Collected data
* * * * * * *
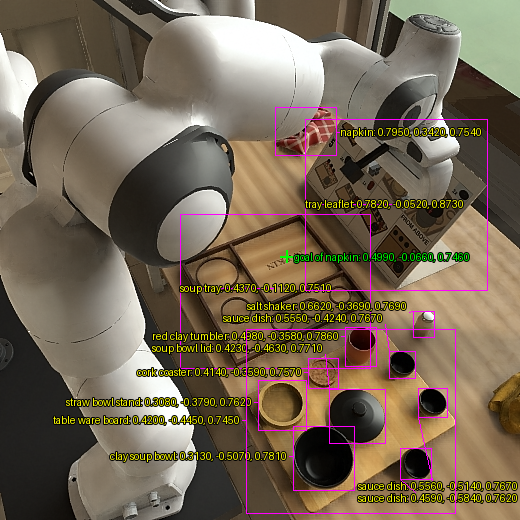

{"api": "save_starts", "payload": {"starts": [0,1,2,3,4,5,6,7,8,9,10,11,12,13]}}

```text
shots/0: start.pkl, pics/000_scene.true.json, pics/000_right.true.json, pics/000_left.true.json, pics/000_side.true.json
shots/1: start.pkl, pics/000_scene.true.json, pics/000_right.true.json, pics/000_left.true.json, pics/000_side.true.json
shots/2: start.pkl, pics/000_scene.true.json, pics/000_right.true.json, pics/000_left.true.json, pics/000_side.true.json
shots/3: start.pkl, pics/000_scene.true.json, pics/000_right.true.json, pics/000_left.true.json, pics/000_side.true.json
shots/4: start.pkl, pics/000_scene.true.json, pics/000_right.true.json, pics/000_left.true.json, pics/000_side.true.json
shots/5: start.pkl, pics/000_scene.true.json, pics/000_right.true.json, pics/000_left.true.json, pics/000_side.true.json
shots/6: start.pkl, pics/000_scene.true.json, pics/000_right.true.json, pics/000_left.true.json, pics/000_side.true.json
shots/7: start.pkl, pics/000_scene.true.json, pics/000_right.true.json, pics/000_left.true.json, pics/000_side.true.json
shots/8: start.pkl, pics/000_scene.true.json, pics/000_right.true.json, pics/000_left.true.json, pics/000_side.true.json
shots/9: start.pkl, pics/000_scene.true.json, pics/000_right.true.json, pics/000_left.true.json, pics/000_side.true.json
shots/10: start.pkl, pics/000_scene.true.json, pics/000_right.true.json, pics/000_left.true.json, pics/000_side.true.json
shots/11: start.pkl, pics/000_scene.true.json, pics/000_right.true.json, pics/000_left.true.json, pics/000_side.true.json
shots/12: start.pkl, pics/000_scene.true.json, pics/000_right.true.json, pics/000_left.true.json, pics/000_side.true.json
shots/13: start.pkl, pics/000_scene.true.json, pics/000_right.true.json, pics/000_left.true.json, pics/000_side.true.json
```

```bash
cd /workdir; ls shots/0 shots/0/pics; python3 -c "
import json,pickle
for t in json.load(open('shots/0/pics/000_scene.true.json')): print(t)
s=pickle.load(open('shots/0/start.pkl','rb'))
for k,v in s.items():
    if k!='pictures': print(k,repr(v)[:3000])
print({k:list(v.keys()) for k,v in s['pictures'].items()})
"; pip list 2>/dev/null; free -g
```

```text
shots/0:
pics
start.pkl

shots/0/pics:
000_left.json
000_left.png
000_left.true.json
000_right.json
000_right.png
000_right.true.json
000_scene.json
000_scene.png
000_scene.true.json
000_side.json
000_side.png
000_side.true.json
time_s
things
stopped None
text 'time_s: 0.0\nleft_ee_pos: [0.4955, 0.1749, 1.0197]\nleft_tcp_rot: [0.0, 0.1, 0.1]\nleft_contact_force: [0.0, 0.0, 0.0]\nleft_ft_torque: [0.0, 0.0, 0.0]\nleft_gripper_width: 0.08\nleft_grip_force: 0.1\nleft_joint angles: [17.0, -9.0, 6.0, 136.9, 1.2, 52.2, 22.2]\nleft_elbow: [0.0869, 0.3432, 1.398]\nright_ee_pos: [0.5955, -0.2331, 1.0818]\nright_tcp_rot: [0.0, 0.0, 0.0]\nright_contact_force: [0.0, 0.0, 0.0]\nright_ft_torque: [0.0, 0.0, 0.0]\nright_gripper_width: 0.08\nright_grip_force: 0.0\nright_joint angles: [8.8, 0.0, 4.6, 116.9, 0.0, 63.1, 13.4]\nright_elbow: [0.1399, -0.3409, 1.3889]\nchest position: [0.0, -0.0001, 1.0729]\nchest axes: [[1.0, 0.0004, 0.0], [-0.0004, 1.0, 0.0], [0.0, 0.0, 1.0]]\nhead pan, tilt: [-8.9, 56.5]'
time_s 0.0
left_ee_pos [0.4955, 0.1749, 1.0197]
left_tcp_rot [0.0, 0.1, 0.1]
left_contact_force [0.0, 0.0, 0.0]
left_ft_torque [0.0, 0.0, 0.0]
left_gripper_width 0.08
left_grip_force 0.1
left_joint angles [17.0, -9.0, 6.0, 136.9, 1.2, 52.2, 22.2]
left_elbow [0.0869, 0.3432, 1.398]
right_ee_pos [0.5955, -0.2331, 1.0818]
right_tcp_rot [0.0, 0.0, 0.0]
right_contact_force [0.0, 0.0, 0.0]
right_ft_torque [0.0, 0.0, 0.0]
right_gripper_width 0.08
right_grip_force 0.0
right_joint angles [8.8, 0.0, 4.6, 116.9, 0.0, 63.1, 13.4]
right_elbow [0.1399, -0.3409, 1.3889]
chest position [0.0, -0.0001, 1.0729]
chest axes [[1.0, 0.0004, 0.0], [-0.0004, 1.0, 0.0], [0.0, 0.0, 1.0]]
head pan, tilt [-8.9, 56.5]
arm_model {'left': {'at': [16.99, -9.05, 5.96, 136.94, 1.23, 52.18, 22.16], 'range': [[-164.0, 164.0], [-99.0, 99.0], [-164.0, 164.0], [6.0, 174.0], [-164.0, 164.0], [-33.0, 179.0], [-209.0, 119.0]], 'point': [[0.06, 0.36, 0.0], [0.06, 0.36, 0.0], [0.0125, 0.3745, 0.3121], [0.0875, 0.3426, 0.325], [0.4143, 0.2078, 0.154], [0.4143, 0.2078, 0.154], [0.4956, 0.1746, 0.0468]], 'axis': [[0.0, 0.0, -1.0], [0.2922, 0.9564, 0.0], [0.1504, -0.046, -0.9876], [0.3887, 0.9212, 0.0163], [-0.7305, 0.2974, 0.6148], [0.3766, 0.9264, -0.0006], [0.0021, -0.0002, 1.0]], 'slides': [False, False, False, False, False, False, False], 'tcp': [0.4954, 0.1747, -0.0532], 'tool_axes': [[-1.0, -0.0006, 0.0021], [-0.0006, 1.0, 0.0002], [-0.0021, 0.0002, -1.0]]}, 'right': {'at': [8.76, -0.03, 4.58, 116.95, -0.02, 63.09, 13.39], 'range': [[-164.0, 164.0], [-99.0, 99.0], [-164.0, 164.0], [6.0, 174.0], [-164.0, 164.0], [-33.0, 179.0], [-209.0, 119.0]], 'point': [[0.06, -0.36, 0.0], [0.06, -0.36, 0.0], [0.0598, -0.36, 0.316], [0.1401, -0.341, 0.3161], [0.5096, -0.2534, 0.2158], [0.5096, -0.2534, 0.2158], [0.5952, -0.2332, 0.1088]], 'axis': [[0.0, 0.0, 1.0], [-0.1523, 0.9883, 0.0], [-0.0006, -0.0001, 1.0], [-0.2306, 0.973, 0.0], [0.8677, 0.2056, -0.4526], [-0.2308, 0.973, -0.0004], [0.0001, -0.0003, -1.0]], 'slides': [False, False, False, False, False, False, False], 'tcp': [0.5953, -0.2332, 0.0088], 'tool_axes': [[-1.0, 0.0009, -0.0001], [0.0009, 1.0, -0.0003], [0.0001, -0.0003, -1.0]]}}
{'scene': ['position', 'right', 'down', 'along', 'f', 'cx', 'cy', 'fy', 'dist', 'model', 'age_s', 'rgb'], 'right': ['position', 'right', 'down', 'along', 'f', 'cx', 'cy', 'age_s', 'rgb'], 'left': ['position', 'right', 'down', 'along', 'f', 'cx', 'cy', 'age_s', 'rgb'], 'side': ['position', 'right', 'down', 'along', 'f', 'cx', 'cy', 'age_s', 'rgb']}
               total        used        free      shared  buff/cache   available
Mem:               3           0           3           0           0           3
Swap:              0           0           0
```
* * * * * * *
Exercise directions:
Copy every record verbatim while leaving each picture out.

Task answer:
{"api": "save_starts", "payload": {"starts": [0,1,2,3,4,5,6,7,8,9,10,11,12,13]}}

```text
shots/0: start.pkl, pics/000_scene.true.json, pics/000_right.true.json, pics/000_left.true.json, pics/000_side.true.json
shots/1: start.pkl, pics/000_scene.true.json, pics/000_right.true.json, pics/000_left.true.json, pics/000_side.true.json
shots/2: start.pkl, pics/000_scene.true.json, pics/000_right.true.json, pics/000_left.true.json, pics/000_side.true.json
shots/3: start.pkl, pics/000_scene.true.json, pics/000_right.true.json, pics/000_left.true.json, pics/000_side.true.json
shots/4: start.pkl, pics/000_scene.true.json, pics/000_right.true.json, pics/000_left.true.json, pics/000_side.true.json
shots/5: start.pkl, pics/000_scene.true.json, pics/000_right.true.json, pics/000_left.true.json, pics/000_side.true.json
shots/6: start.pkl, pics/000_scene.true.json, pics/000_right.true.json, pics/000_left.true.json, pics/000_side.true.json
shots/7: start.pkl, pics/000_scene.true.json, pics/000_right.true.json, pics/000_left.true.json, pics/000_side.true.json
shots/8: start.pkl, pics/000_scene.true.json, pics/000_right.true.json, pics/000_left.true.json, pics/000_side.true.json
shots/9: start.pkl, pics/000_scene.true.json, pics/000_right.true.json, pics/000_left.true.json, pics/000_side.true.json
shots/10: start.pkl, pics/000_scene.true.json, pics/000_right.true.json, pics/000_left.true.json, pics/000_side.true.json
shots/11: start.pkl, pics/000_scene.true.json, pics/000_right.true.json, pics/000_left.true.json, pics/000_side.true.json
shots/12: start.pkl, pics/000_scene.true.json, pics/000_right.true.json, pics/000_left.true.json, pics/000_side.true.json
shots/13: start.pkl, pics/000_scene.true.json, pics/000_right.true.json, pics/000_left.true.json, pics/000_side.true.json
```

```bash
cd /workdir; ls shots/0 shots/0/pics; python3 -c "
import json,pickle
for t in json.load(open('shots/0/pics/000_scene.true.json')): print(t)
s=pickle.load(open('shots/0/start.pkl','rb'))
for k,v in s.items():
    if k!='pictures': print(k,repr(v)[:3000])
print({k:list(v.keys()) for k,v in s['pictures'].items()})
"; pip list 2>/dev/null; free -g
```

```text
shots/0:
pics
start.pkl

shots/0/pics:
000_left.json
000_left.png
000_left.true.json
000_right.json
000_right.png
000_right.true.json
000_scene.json
000_scene.png
000_scene.true.json
000_side.json
000_side.png
000_side.true.json
time_s
things
stopped None
text 'time_s: 0.0\nleft_ee_pos: [0.4955, 0.1749, 1.0197]\nleft_tcp_rot: [0.0, 0.1, 0.1]\nleft_contact_force: [0.0, 0.0, 0.0]\nleft_ft_torque: [0.0, 0.0, 0.0]\nleft_gripper_width: 0.08\nleft_grip_force: 0.1\nleft_joint angles: [17.0, -9.0, 6.0, 136.9, 1.2, 52.2, 22.2]\nleft_elbow: [0.0869, 0.3432, 1.398]\nright_ee_pos: [0.5955, -0.2331, 1.0818]\nright_tcp_rot: [0.0, 0.0, 0.0]\nright_contact_force: [0.0, 0.0, 0.0]\nright_ft_torque: [0.0, 0.0, 0.0]\nright_gripper_width: 0.08\nright_grip_force: 0.0\nright_joint angles: [8.8, 0.0, 4.6, 116.9, 0.0, 63.1, 13.4]\nright_elbow: [0.1399, -0.3409, 1.3889]\nchest position: [0.0, -0.0001, 1.0729]\nchest axes: [[1.0, 0.0004, 0.0], [-0.0004, 1.0, 0.0], [0.0, 0.0, 1.0]]\nhead pan, tilt: [-8.9, 56.5]'
time_s 0.0
left_ee_pos [0.4955, 0.1749, 1.0197]
left_tcp_rot [0.0, 0.1, 0.1]
left_contact_force [0.0, 0.0, 0.0]
left_ft_torque [0.0, 0.0, 0.0]
left_gripper_width 0.08
left_grip_force 0.1
left_joint angles [17.0, -9.0, 6.0, 136.9, 1.2, 52.2, 22.2]
left_elbow [0.0869, 0.3432, 1.398]
right_ee_pos [0.5955, -0.2331, 1.0818]
right_tcp_rot [0.0, 0.0, 0.0]
right_contact_force [0.0, 0.0, 0.0]
right_ft_torque [0.0, 0.0, 0.0]
right_gripper_width 0.08
right_grip_force 0.0
right_joint angles [8.8, 0.0, 4.6, 116.9, 0.0, 63.1, 13.4]
right_elbow [0.1399, -0.3409, 1.3889]
chest position [0.0, -0.0001, 1.0729]
chest axes [[1.0, 0.0004, 0.0], [-0.0004, 1.0, 0.0], [0.0, 0.0, 1.0]]
head pan, tilt [-8.9, 56.5]
arm_model {'left': {'at': [16.99, -9.05, 5.96, 136.94, 1.23, 52.18, 22.16], 'range': [[-164.0, 164.0], [-99.0, 99.0], [-164.0, 164.0], [6.0, 174.0], [-164.0, 164.0], [-33.0, 179.0], [-209.0, 119.0]], 'point': [[0.06, 0.36, 0.0], [0.06, 0.36, 0.0], [0.0125, 0.3745, 0.3121], [0.0875, 0.3426, 0.325], [0.4143, 0.2078, 0.154], [0.4143, 0.2078, 0.154], [0.4956, 0.1746, 0.0468]], 'axis': [[0.0, 0.0, -1.0], [0.2922, 0.9564, 0.0], [0.1504, -0.046, -0.9876], [0.3887, 0.9212, 0.0163], [-0.7305, 0.2974, 0.6148], [0.3766, 0.9264, -0.0006], [0.0021, -0.0002, 1.0]], 'slides': [False, False, False, False, False, False, False], 'tcp': [0.4954, 0.1747, -0.0532], 'tool_axes': [[-1.0, -0.0006, 0.0021], [-0.0006, 1.0, 0.0002], [-0.0021, 0.0002, -1.0]]}, 'right': {'at': [8.76, -0.03, 4.58, 116.95, -0.02, 63.09, 13.39], 'range': [[-164.0, 164.0], [-99.0, 99.0], [-164.0, 164.0], [6.0, 174.0], [-164.0, 164.0], [-33.0, 179.0], [-209.0, 119.0]], 'point': [[0.06, -0.36, 0.0], [0.06, -0.36, 0.0], [0.0598, -0.36, 0.316], [0.1401, -0.341, 0.3161], [0.5096, -0.2534, 0.2158], [0.5096, -0.2534, 0.2158], [0.5952, -0.2332, 0.1088]], 'axis': [[0.0, 0.0, 1.0], [-0.1523, 0.9883, 0.0], [-0.0006, -0.0001, 1.0], [-0.2306, 0.973, 0.0], [0.8677, 0.2056, -0.4526], [-0.2308, 0.973, -0.0004], [0.0001, -0.0003, -1.0]], 'slides': [False, False, False, False, False, False, False], 'tcp': [0.5953, -0.2332, 0.0088], 'tool_axes': [[-1.0, 0.0009, -0.0001], [0.0009, 1.0, -0.0003], [0.0001, -0.0003, -1.0]]}}
{'scene': ['position', 'right', 'down', 'along', 'f', 'cx', 'cy', 'fy', 'dist', 'model', 'age_s', 'rgb'], 'right': ['position', 'right', 'down', 'along', 'f', 'cx', 'cy', 'age_s', 'rgb'], 'left': ['position', 'right', 'down', 'along', 'f', 'cx', 'cy', 'age_s', 'rgb'], 'side': ['position', 'right', 'down', 'along', 'f', 'cx', 'cy', 'age_s', 'rgb']}
               total        used        free      shared  buff/cache   available
Mem:               3           0           3           0           0           3
Swap:              0           0           0
```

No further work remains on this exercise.